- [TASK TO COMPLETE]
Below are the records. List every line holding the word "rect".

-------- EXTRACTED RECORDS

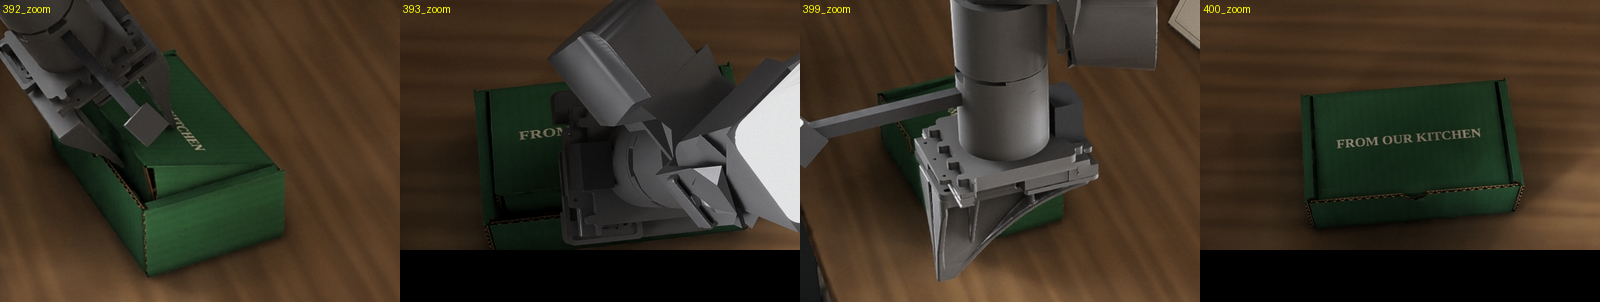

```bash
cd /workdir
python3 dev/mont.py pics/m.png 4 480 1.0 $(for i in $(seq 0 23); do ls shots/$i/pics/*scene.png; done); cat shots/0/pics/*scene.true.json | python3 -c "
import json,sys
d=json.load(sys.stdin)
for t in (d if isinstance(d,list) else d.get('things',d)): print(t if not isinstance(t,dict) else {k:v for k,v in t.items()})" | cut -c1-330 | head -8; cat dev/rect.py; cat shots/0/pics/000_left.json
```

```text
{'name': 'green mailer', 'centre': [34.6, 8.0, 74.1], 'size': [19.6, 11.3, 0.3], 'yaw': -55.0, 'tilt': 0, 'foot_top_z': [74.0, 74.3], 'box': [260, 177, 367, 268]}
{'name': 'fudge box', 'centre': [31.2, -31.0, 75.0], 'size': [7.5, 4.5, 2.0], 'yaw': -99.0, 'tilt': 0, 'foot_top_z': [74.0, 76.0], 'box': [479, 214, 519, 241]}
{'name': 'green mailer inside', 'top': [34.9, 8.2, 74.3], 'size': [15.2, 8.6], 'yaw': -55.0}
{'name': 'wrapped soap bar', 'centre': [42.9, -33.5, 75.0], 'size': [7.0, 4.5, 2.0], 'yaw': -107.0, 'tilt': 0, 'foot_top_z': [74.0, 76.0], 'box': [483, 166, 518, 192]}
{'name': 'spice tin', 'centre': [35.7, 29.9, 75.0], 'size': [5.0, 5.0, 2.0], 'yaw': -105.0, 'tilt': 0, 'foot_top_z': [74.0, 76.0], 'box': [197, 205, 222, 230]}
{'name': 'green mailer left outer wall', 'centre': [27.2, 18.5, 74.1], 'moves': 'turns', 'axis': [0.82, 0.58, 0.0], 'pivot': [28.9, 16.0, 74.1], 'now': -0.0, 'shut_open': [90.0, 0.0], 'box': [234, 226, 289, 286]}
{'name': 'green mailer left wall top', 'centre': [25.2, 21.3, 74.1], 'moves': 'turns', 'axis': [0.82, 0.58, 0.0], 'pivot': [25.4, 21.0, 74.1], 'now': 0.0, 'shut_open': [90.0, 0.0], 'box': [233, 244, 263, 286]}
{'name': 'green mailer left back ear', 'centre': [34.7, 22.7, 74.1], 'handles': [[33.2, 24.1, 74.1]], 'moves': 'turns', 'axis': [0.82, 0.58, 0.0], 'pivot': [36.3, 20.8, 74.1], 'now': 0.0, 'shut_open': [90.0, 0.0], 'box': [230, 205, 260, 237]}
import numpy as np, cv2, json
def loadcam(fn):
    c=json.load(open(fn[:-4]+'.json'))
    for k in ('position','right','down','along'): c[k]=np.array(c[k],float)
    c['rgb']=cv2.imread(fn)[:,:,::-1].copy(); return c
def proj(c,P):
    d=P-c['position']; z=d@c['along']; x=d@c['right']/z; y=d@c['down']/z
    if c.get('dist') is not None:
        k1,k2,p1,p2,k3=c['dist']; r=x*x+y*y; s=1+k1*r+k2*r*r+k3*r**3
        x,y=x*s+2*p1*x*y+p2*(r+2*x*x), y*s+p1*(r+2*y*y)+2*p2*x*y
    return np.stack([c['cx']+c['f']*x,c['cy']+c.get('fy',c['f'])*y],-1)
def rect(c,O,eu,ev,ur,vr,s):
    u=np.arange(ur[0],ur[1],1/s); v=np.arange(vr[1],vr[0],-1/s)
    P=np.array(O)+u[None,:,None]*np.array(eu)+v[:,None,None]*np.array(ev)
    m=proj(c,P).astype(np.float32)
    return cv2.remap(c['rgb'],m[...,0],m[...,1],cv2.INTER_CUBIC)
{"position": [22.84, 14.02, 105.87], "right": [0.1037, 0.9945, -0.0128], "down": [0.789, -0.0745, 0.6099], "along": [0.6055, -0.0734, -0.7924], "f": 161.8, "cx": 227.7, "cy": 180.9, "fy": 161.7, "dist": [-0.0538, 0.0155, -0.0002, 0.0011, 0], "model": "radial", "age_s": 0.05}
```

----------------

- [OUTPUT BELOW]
for t in (d if isinstance(d,list) else d.get('things',d)): print(t if not isinstance(t,dict) else {k:v for k,v in t.items()})" | cut -c1-330 | head -8; cat dev/rect.py; cat shots/0/pics/000_left.json
def rect(c,O,eu,ev,ur,vr,s):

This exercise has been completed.